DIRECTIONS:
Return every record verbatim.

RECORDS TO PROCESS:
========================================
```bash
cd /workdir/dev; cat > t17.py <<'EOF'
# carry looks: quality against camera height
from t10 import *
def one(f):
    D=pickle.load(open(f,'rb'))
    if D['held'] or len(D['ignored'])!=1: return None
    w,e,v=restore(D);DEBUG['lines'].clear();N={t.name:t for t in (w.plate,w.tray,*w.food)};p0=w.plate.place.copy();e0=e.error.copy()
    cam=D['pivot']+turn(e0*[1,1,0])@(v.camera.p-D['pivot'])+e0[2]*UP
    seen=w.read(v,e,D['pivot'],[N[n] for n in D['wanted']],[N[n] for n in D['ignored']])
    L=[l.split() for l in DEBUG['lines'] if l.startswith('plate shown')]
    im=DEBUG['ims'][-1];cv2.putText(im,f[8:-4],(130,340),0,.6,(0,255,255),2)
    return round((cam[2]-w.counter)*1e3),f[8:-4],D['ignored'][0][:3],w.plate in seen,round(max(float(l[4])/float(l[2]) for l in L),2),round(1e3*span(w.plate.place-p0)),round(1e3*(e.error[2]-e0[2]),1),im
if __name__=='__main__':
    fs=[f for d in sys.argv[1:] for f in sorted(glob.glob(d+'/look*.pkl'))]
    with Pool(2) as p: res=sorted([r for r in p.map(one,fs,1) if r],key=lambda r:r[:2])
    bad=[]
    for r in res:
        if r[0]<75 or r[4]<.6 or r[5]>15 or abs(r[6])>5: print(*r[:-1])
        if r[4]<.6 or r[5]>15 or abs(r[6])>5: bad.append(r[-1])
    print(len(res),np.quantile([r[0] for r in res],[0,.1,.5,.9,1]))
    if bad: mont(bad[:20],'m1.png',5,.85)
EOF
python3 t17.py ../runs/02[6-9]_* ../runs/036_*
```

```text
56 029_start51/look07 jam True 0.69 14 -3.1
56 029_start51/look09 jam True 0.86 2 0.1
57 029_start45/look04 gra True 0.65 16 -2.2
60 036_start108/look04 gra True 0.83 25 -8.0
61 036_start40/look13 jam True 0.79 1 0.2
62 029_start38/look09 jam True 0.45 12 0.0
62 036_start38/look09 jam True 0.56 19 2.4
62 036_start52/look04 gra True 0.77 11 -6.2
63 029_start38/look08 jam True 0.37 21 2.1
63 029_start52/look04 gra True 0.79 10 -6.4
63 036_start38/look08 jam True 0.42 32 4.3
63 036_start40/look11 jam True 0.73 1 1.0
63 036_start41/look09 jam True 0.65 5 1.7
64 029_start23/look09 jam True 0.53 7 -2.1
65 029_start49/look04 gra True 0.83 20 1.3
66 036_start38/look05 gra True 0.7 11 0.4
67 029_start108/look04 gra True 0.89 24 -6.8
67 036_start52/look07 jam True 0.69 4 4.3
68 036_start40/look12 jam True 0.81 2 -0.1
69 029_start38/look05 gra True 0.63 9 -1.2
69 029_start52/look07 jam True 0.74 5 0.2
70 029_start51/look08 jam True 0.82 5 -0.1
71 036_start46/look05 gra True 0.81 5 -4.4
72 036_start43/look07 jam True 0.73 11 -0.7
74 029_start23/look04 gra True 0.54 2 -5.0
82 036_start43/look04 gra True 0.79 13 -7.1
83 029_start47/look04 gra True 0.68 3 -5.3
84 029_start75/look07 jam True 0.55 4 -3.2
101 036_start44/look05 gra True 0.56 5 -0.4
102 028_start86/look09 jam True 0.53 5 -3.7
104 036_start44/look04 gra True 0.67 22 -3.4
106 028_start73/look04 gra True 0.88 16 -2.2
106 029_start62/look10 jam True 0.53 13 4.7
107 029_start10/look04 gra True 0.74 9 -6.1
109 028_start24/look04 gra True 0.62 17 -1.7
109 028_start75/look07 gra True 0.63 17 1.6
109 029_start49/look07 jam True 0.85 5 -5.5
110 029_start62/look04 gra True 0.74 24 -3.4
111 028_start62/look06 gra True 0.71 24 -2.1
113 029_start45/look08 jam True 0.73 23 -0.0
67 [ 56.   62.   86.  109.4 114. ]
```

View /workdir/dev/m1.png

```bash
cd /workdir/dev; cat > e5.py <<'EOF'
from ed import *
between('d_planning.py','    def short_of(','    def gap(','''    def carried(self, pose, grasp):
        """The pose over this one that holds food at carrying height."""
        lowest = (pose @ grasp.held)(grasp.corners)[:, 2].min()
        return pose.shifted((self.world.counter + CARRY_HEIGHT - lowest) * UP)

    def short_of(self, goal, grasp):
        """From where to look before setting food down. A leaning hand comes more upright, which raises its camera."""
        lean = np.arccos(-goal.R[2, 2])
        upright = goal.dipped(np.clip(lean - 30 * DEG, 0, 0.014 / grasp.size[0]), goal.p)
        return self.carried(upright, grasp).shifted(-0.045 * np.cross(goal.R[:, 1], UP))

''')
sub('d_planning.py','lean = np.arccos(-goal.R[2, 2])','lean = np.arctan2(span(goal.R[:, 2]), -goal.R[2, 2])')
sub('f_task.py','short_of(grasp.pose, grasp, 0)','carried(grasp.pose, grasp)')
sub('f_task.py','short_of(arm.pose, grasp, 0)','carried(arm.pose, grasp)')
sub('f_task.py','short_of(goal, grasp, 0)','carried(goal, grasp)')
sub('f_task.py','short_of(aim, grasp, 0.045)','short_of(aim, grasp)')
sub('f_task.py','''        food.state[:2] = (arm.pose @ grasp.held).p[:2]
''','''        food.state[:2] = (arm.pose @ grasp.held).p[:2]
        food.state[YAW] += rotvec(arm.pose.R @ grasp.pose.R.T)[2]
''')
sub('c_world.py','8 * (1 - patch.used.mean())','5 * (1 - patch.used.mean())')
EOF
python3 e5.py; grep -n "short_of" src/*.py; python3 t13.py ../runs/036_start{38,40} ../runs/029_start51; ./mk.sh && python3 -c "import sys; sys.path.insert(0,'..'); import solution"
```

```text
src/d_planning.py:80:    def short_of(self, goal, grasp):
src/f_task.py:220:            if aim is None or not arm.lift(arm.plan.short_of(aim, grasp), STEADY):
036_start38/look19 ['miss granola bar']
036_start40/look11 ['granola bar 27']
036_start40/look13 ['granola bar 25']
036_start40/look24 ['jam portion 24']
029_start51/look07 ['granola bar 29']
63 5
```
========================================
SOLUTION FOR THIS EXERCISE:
```bash
cd /workdir/dev; cat > t17.py <<'EOF'
# carry looks: quality against camera height
from t10 import *
def one(f):
    D=pickle.load(open(f,'rb'))
    if D['held'] or len(D['ignored'])!=1: return None
    w,e,v=restore(D);DEBUG['lines'].clear();N={t.name:t for t in (w.plate,w.tray,*w.food)};p0=w.plate.place.copy();e0=e.error.copy()
    cam=D['pivot']+turn(e0*[1,1,0])@(v.camera.p-D['pivot'])+e0[2]*UP
    seen=w.read(v,e,D['pivot'],[N[n] for n in D['wanted']],[N[n] for n in D['ignored']])
    L=[l.split() for l in DEBUG['lines'] if l.startswith('plate shown')]
    im=DEBUG['ims'][-1];cv2.putText(im,f[8:-4],(130,340),0,.6,(0,255,255),2)
    return round((cam[2]-w.counter)*1e3),f[8:-4],D['ignored'][0][:3],w.plate in seen,round(max(float(l[4])/float(l[2]) for l in L),2),round(1e3*span(w.plate.place-p0)),round(1e3*(e.error[2]-e0[2]),1),im
if __name__=='__main__':
    fs=[f for d in sys.argv[1:] for f in sorted(glob.glob(d+'/look*.pkl'))]
    with Pool(2) as p: res=sorted([r for r in p.map(one,fs,1) if r],key=lambda r:r[:2])
    bad=[]
    for r in res:
        if r[0]<75 or r[4]<.6 or r[5]>15 or abs(r[6])>5: print(*r[:-1])
        if r[4]<.6 or r[5]>15 or abs(r[6])>5: bad.append(r[-1])
    print(len(res),np.quantile([r[0] for r in res],[0,.1,.5,.9,1]))
    if bad: mont(bad[:20],'m1.png',5,.85)
EOF
python3 t17.py ../runs/02[6-9]_* ../runs/036_*
```

```text
56 029_start51/look07 jam True 0.69 14 -3.1
56 029_start51/look09 jam True 0.86 2 0.1
57 029_start45/look04 gra True 0.65 16 -2.2
60 036_start108/look04 gra True 0.83 25 -8.0
61 036_start40/look13 jam True 0.79 1 0.2
62 029_start38/look09 jam True 0.45 12 0.0
62 036_start38/look09 jam True 0.56 19 2.4
62 036_start52/look04 gra True 0.77 11 -6.2
63 029_start38/look08 jam True 0.37 21 2.1
63 029_start52/look04 gra True 0.79 10 -6.4
63 036_start38/look08 jam True 0.42 32 4.3
63 036_start40/look11 jam True 0.73 1 1.0
63 036_start41/look09 jam True 0.65 5 1.7
64 029_start23/look09 jam True 0.53 7 -2.1
65 029_start49/look04 gra True 0.83 20 1.3
66 036_start38/look05 gra True 0.7 11 0.4
67 029_start108/look04 gra True 0.89 24 -6.8
67 036_start52/look07 jam True 0.69 4 4.3
68 036_start40/look12 jam True 0.81 2 -0.1
69 029_start38/look05 gra True 0.63 9 -1.2
69 029_start52/look07 jam True 0.74 5 0.2
70 029_start51/look08 jam True 0.82 5 -0.1
71 036_start46/look05 gra True 0.81 5 -4.4
72 036_start43/look07 jam True 0.73 11 -0.7
74 029_start23/look04 gra True 0.54 2 -5.0
82 036_start43/look04 gra True 0.79 13 -7.1
83 029_start47/look04 gra True 0.68 3 -5.3
84 029_start75/look07 jam True 0.55 4 -3.2
101 036_start44/look05 gra True 0.56 5 -0.4
102 028_start86/look09 jam True 0.53 5 -3.7
104 036_start44/look04 gra True 0.67 22 -3.4
106 028_start73/look04 gra True 0.88 16 -2.2
106 029_start62/look10 jam True 0.53 13 4.7
107 029_start10/look04 gra True 0.74 9 -6.1
109 028_start24/look04 gra True 0.62 17 -1.7
109 028_start75/look07 gra True 0.63 17 1.6
109 029_start49/look07 jam True 0.85 5 -5.5
110 029_start62/look04 gra True 0.74 24 -3.4
111 028_start62/look06 gra True 0.71 24 -2.1
113 029_start45/look08 jam True 0.73 23 -0.0
67 [ 56.   62.   86.  109.4 114. ]
```

View /workdir/dev/m1.png

```bash
cd /workdir/dev; cat > e5.py <<'EOF'
from ed import *
between('d_planning.py','    def short_of(','    def gap(','''    def carried(self, pose, grasp):
        """The pose over this one that holds food at carrying height."""
        lowest = (pose @ grasp.held)(grasp.corners)[:, 2].min()
        return pose.shifted((self.world.counter + CARRY_HEIGHT - lowest) * UP)

    def short_of(self, goal, grasp):
        """From where to look before setting food down. A leaning hand comes more upright, which raises its camera."""
        lean = np.arccos(-goal.R[2, 2])
        upright = goal.dipped(np.clip(lean - 30 * DEG, 0, 0.014 / grasp.size[0]), goal.p)
        return self.carried(upright, grasp).shifted(-0.045 * np.cross(goal.R[:, 1], UP))

''')
sub('d_planning.py','lean = np.arccos(-goal.R[2, 2])','lean = np.arctan2(span(goal.R[:, 2]), -goal.R[2, 2])')
sub('f_task.py','short_of(grasp.pose, grasp, 0)','carried(grasp.pose, grasp)')
sub('f_task.py','short_of(arm.pose, grasp, 0)','carried(arm.pose, grasp)')
sub('f_task.py','short_of(goal, grasp, 0)','carried(goal, grasp)')
sub('f_task.py','short_of(aim, grasp, 0.045)','short_of(aim, grasp)')
sub('f_task.py','''        food.state[:2] = (arm.pose @ grasp.held).p[:2]
''','''        food.state[:2] = (arm.pose @ grasp.held).p[:2]
        food.state[YAW] += rotvec(arm.pose.R @ grasp.pose.R.T)[2]
''')
sub('c_world.py','8 * (1 - patch.used.mean())','5 * (1 - patch.used.mean())')
EOF
python3 e5.py; grep -n "short_of" src/*.py; python3 t13.py ../runs/036_start{38,40} ../runs/029_start51; ./mk.sh && python3 -c "import sys; sys.path.insert(0,'..'); import solution"
```

```text
src/d_planning.py:80:    def short_of(self, goal, grasp):
src/f_task.py:220:            if aim is None or not arm.lift(arm.plan.short_of(aim, grasp), STEADY):
036_start38/look19 ['miss granola bar']
036_start40/look11 ['granola bar 27']
036_start40/look13 ['granola bar 25']
036_start40/look24 ['jam portion 24']
029_start51/look07 ['granola bar 29']
63 5
```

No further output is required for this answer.